Juana Evangelista LÁREZ MORENO
Juan Griego, 16 may. 1921 / Juan Griego, 21 sep. 2008
Sexta hija de Andrés Avelino LÁREZ (1886-1966)
y Francisca Josefa MORENO (1891-1966)
Esta mujer no fue nunca a la escuela, pero era una incansable promotora de la educación. ¡A cuántos de nosotros nos dijo durante su vida: “No dejes de estudiar, mijo, que eso es lo único que te vas a llevar a la tumba”! Cuando yo estaba en bachillerato, si mis hermanos y yo estábamos estudiando, éramos intocables para ella, lo hacía todo con tal de no interrumpirnos.
Ella fue mi representante durante mi primer año en el liceo. De eso, sólo no me agradaba que se la llevaba bien con mi profesor-guía, que era un dictador. Ella me llevó también a Caracas cuando tuve que inscribirme en la universidad. Y ahora, cada vez que paso frente al Aula Magna, la veo parada junto a los jardines, esperando con la paciencia de un santo que yo terminara de inscribirme. Después de eso, aunque yo iba a estudiar Idiomas, me llevó a la Facultad de Medicina para que viera donde había estudiado Miguel Rafael.
Una mañana estaba yo en el parque de mi preescolar y de repente, no sé cómo, miré para la izquierda y vi que ella venía del mercado. Yo miré a mi maestra, que estaba junto a mí, y me hizo señal de que podía ir a saludarla. Corrí a la cerca y ella se detuvo y puso la bolsa en el suelo y me dio una mandarina. Cuidadosa de que pudieran llamarme la atención, me pidió que regresara con los demás niños y me aconsejó que le preguntara a la maestra si podía comerme la mandarina antes del almuerzo. Yo recuerdo mil historias de mi vida en la escuela y mil historias con esta mujer, pero ese es el recuerdo más tierno que tengo, porque aquella mañana fue como un milagro para mí: por lo menos ese día, yo era el único niño cuya abuela había pasado por el parque de la escuela… ¡y le había regalado una mandarina!

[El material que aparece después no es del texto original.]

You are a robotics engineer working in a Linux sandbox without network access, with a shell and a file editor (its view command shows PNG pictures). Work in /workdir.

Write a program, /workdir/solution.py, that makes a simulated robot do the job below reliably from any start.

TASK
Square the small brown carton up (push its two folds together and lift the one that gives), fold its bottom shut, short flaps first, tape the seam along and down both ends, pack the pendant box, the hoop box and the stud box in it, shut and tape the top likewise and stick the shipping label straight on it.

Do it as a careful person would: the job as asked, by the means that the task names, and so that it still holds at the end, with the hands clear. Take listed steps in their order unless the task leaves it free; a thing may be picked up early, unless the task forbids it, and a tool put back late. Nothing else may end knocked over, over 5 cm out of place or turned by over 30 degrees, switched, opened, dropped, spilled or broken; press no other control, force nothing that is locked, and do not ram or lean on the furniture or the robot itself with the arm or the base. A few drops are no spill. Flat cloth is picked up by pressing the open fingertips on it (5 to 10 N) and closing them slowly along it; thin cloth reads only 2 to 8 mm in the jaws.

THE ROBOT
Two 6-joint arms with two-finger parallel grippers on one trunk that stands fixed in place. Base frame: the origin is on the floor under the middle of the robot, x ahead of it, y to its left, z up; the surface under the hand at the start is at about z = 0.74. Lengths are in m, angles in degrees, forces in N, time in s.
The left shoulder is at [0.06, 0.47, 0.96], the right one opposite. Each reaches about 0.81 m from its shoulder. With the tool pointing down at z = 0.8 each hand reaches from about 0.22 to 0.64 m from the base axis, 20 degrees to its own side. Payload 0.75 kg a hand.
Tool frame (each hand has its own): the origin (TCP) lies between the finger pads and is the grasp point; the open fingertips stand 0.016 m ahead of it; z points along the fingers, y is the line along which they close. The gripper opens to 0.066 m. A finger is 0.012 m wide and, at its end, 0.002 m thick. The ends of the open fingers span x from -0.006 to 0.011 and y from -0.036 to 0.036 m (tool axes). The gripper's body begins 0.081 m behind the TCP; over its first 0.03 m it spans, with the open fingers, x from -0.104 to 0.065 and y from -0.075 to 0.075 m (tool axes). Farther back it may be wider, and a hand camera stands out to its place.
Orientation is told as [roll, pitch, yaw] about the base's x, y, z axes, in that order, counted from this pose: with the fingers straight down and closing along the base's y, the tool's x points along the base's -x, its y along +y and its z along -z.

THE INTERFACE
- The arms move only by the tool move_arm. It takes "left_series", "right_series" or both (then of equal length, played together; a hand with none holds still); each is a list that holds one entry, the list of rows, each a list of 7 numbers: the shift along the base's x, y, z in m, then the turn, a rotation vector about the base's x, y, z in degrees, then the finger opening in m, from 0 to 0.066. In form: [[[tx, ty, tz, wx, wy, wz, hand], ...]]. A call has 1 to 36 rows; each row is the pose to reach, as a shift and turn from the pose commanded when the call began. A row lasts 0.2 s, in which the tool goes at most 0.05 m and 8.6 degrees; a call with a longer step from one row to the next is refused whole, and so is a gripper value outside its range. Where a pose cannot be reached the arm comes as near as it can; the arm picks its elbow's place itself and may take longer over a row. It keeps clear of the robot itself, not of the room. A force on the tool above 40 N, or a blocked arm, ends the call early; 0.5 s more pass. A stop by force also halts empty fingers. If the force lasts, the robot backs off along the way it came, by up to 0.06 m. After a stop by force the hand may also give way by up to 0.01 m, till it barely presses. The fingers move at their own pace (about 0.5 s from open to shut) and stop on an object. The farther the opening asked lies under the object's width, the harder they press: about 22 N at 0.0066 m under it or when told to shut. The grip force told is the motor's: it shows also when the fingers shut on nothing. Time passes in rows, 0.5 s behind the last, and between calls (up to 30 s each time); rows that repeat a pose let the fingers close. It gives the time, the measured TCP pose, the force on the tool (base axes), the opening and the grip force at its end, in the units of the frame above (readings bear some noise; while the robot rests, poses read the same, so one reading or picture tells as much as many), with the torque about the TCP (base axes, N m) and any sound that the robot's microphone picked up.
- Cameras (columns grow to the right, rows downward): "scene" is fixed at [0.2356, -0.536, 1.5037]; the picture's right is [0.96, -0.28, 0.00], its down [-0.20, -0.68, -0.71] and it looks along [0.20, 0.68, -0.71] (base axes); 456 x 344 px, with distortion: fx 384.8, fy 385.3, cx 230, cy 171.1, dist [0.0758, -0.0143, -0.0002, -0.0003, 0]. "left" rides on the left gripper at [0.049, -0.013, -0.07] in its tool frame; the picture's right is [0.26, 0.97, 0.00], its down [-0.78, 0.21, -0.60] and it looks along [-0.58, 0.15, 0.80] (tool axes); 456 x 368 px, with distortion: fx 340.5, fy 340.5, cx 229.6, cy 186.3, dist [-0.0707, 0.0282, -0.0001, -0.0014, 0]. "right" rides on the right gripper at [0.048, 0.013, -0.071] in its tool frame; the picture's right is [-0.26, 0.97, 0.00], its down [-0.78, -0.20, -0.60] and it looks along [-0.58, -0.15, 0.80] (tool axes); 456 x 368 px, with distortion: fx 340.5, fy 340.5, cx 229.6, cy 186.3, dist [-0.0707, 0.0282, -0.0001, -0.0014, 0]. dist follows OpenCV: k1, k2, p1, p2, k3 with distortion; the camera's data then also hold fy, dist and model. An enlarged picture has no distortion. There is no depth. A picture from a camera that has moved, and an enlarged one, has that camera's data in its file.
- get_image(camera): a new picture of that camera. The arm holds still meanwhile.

Esta foto es particular porque en ella tiene todos los cabellos negros. Tiene la misma mirada de siempre, y sus labios por instantes parecen tristes, por instantes casi sonríen. La veo con ese vestido sin mangas, con el pelo casi por los hombros, juvenilmente delgada, y la imagino caminando por la calle La Marina, saludando a la gente, respirando el olor del mar y sueño que si, haciendo un viaje en el tiempo, me apareciera en su camino, con aquella mandarina en la mano, ella me reconocería y me abrazaría.
Y entonces le doy gracias a Dios por su existencia.